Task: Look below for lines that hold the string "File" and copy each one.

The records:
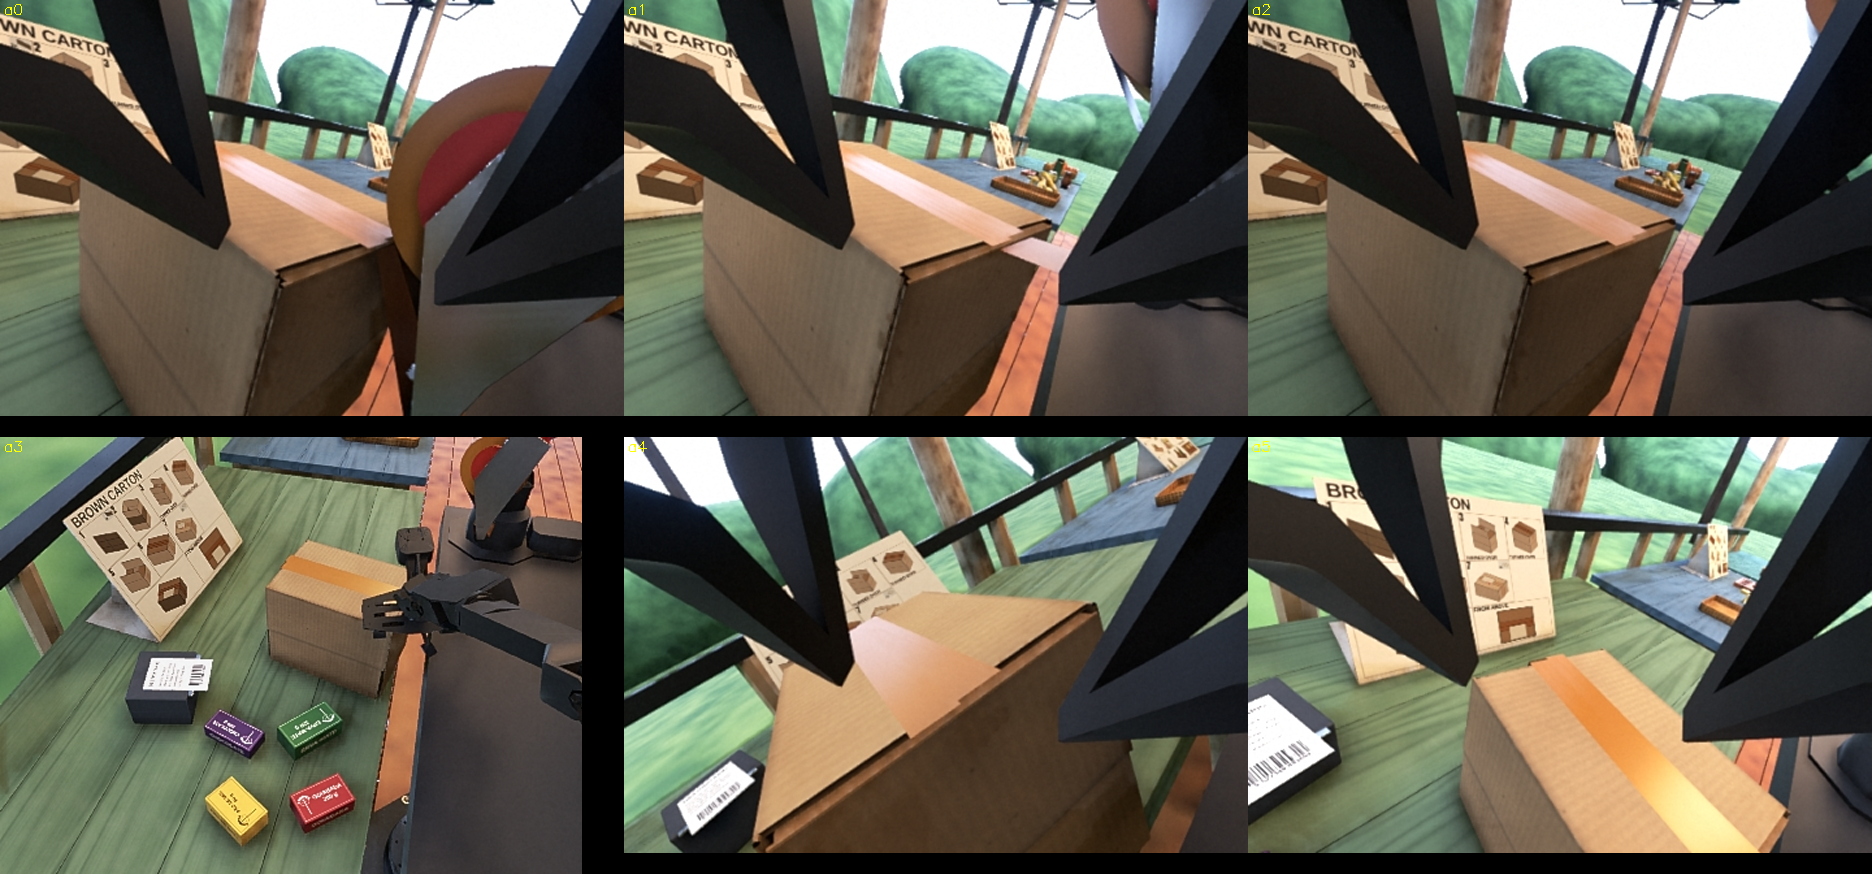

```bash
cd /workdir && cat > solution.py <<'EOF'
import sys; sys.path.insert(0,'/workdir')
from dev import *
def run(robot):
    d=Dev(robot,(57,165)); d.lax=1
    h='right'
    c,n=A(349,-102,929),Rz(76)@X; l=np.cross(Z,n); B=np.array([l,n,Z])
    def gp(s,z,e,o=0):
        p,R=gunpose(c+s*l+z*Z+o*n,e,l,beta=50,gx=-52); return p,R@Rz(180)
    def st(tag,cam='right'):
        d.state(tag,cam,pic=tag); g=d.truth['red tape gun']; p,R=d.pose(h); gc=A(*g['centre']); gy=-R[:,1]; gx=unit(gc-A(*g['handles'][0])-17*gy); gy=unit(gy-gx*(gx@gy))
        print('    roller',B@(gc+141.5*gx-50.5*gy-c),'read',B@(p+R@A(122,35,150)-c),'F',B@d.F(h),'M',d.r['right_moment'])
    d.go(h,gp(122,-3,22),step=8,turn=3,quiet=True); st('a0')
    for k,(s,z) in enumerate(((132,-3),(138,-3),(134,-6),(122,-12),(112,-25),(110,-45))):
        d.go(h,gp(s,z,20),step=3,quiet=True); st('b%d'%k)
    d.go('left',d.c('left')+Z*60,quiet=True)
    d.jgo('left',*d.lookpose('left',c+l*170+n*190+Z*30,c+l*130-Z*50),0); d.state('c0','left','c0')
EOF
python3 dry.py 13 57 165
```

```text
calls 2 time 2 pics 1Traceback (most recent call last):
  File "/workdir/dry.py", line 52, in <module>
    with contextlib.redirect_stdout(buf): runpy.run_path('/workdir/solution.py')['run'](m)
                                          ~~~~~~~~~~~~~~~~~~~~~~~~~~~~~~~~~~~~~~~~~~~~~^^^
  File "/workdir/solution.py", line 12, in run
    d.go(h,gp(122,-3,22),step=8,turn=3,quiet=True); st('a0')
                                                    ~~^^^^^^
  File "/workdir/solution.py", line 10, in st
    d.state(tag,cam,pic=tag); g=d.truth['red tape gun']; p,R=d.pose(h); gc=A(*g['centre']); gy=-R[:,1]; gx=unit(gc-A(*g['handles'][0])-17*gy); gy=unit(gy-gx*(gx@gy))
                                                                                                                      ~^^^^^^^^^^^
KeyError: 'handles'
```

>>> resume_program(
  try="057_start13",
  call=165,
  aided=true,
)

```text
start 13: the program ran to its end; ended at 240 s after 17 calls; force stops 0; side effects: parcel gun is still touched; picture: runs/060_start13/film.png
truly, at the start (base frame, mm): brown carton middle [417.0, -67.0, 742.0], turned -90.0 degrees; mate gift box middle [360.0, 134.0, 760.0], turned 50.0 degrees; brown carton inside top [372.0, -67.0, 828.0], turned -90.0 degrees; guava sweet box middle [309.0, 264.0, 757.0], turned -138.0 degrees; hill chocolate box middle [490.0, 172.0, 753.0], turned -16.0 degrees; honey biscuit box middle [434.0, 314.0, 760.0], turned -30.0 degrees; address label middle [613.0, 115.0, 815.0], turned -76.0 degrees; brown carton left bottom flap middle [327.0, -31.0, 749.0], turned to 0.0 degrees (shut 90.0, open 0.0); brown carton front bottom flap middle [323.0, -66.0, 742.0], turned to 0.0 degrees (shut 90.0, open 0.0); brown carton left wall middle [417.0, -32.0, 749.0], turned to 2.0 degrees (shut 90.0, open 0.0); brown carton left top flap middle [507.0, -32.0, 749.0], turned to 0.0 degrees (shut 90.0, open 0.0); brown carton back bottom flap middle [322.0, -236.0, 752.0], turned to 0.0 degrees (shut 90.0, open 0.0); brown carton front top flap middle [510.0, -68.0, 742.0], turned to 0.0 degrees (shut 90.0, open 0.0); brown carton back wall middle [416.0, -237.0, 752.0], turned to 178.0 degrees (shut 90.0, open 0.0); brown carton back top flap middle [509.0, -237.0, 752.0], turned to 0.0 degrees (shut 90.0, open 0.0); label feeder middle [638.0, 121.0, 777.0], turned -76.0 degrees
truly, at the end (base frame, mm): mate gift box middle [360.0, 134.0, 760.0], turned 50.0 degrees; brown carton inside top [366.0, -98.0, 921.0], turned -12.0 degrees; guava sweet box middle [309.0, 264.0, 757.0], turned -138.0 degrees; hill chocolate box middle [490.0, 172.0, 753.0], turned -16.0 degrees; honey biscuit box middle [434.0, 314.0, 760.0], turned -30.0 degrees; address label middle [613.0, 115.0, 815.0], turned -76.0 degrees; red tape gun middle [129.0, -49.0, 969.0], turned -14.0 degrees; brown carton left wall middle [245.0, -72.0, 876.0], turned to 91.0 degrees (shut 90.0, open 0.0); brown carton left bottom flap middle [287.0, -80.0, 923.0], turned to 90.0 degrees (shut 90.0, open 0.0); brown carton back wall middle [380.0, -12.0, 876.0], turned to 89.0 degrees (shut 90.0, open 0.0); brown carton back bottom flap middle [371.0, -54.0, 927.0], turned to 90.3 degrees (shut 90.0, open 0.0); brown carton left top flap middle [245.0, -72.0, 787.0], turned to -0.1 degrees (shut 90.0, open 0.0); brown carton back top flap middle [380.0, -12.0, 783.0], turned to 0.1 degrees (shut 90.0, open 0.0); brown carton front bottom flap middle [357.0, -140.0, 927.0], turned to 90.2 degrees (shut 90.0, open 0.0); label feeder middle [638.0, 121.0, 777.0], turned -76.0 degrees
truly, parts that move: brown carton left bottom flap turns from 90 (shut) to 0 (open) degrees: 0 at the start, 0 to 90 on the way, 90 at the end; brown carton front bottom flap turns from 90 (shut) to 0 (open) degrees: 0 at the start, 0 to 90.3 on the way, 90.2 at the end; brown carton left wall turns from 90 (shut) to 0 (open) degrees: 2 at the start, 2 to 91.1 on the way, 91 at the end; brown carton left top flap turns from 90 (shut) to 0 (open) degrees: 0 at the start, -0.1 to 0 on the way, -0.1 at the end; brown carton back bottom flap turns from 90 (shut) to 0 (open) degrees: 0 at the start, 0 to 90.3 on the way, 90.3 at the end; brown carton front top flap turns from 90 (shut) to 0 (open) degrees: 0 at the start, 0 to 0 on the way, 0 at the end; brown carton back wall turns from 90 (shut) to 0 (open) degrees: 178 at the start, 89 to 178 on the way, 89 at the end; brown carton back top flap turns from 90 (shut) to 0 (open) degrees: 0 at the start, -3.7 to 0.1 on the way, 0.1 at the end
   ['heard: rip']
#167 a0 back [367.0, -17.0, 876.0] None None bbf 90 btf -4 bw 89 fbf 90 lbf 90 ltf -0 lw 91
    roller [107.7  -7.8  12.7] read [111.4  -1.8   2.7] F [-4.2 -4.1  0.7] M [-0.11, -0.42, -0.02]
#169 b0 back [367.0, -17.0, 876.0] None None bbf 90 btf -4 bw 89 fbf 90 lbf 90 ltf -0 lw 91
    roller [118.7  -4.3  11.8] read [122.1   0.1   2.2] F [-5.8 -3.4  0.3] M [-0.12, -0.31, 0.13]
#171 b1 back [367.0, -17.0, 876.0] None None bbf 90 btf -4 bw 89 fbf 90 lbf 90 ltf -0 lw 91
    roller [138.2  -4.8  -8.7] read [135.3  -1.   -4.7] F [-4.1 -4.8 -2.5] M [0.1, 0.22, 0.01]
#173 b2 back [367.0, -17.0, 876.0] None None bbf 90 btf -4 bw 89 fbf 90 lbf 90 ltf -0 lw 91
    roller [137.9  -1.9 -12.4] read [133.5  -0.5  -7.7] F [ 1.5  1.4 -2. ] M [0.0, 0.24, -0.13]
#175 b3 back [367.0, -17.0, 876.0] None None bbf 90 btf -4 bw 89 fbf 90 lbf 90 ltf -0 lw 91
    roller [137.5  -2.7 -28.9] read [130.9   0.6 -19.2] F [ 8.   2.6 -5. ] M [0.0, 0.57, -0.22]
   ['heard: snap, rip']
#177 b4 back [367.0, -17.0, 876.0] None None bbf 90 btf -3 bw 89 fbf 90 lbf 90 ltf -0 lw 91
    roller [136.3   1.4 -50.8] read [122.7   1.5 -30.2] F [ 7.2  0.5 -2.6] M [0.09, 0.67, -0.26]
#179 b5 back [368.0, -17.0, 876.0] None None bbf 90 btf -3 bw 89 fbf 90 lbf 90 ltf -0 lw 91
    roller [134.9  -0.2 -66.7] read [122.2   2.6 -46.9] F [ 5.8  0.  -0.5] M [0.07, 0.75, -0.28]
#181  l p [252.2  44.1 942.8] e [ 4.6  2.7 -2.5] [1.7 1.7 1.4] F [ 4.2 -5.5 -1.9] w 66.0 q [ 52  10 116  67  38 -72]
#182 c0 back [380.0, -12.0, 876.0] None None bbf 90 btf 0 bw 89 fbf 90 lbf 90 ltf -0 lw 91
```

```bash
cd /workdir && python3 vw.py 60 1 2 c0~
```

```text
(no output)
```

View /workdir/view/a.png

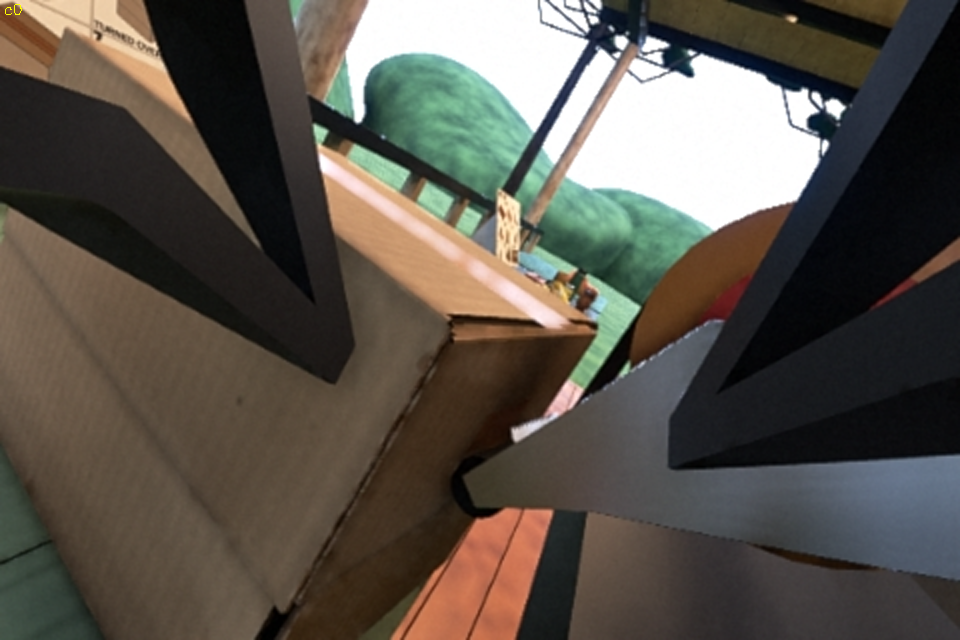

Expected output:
  File "/workdir/dry.py", line 52, in <module>
  File "/workdir/solution.py", line 12, in run
  File "/workdir/solution.py", line 10, in st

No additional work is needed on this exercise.